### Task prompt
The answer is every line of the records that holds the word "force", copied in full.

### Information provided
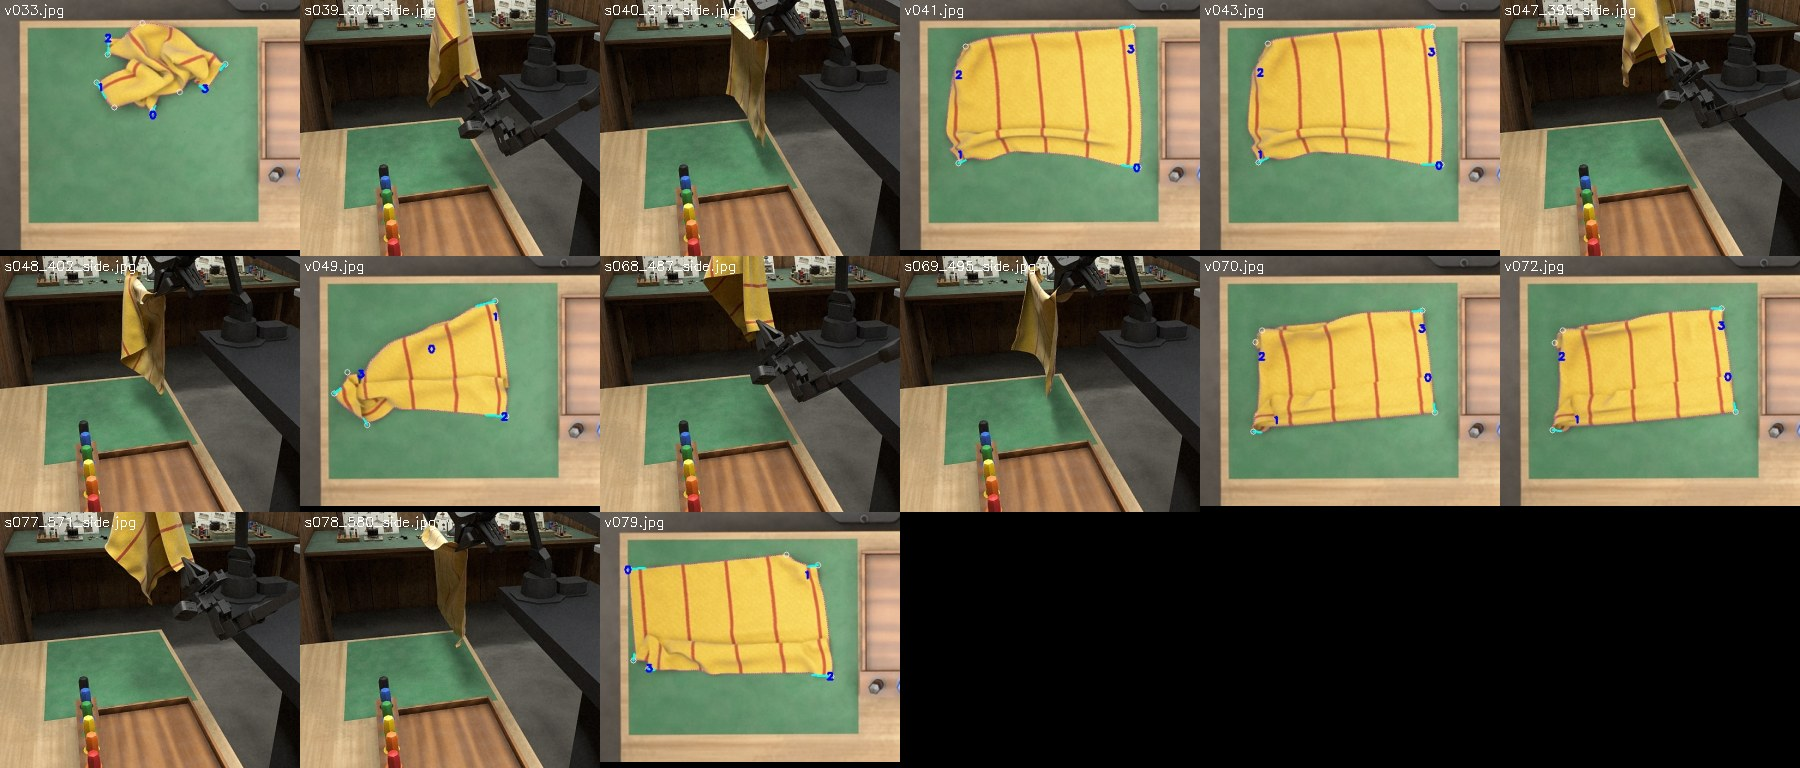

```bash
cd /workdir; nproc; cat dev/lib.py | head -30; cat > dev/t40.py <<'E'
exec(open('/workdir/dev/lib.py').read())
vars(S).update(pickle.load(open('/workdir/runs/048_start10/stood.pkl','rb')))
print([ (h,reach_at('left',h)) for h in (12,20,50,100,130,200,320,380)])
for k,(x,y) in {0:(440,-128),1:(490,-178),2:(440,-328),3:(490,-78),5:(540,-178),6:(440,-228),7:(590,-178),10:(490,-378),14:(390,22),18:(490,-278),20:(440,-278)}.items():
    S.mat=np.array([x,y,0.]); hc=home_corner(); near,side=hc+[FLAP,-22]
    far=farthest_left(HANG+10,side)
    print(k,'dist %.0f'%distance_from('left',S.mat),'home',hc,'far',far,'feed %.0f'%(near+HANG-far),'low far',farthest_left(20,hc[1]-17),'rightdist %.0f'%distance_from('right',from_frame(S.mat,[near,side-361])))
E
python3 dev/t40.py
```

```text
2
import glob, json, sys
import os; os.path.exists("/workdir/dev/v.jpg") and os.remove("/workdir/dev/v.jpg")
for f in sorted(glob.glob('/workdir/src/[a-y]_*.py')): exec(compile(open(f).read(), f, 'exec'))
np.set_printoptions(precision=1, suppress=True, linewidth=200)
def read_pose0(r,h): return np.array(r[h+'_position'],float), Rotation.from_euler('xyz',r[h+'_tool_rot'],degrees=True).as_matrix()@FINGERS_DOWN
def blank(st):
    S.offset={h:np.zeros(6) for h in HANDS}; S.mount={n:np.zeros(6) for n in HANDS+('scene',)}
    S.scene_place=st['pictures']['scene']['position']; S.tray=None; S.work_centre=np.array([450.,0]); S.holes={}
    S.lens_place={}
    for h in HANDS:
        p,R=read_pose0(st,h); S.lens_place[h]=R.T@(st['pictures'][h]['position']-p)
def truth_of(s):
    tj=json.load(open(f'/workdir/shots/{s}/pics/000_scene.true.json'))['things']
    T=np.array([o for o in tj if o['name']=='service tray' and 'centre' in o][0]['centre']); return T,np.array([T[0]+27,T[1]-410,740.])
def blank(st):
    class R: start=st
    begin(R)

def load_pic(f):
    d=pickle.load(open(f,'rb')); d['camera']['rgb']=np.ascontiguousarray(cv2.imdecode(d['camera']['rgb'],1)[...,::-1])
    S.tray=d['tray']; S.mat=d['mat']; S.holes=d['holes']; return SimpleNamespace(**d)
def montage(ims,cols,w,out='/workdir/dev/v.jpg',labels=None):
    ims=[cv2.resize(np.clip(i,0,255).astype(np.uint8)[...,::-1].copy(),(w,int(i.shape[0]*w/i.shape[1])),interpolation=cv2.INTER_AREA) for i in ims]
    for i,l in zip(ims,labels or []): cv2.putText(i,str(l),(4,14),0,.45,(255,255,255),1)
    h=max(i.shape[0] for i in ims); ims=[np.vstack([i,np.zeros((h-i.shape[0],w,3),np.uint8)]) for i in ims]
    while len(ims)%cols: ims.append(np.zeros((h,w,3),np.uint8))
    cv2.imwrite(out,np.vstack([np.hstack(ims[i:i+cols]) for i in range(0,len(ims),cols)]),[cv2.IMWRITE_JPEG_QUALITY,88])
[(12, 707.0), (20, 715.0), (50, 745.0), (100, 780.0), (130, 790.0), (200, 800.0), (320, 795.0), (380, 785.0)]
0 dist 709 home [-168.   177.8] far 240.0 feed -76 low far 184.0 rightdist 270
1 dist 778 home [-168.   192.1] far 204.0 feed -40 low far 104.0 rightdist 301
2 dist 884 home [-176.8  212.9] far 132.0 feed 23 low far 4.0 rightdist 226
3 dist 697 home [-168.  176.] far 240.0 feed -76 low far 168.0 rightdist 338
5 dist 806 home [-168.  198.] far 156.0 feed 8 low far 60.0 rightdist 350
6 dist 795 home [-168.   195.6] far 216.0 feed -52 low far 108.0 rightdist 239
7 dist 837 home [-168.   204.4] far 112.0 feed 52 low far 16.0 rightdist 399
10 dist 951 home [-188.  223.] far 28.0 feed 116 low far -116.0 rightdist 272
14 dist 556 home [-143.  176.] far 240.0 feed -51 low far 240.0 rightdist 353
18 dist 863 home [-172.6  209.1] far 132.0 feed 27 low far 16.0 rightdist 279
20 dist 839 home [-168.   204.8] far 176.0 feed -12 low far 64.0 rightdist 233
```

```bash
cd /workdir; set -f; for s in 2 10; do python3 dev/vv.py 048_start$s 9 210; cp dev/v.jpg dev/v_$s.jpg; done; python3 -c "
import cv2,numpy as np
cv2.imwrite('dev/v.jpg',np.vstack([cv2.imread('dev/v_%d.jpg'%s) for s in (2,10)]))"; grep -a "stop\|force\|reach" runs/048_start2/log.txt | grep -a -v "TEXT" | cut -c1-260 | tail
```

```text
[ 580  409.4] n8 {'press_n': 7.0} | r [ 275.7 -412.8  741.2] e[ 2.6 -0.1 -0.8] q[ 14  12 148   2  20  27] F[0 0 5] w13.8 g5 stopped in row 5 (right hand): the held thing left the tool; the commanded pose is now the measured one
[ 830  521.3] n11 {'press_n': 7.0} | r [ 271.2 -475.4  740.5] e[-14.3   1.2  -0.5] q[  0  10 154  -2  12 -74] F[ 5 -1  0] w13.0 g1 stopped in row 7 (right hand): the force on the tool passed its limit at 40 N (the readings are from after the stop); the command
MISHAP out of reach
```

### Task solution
cv2.imwrite('dev/v.jpg',np.vstack([cv2.imread('dev/v_%d.jpg'%s) for s in (2,10)]))"; grep -a "stop\|force\|reach" runs/048_start2/log.txt | grep -a -v "TEXT" | cut -c1-260 | tail
[ 830  521.3] n11 {'press_n': 7.0} | r [ 271.2 -475.4  740.5] e[-14.3   1.2  -0.5] q[  0  10 154  -2  12 -74] F[ 5 -1  0] w13.0 g1 stopped in row 7 (right hand): the force on the tool passed its limit at 40 N (the readings are from after the stop); the command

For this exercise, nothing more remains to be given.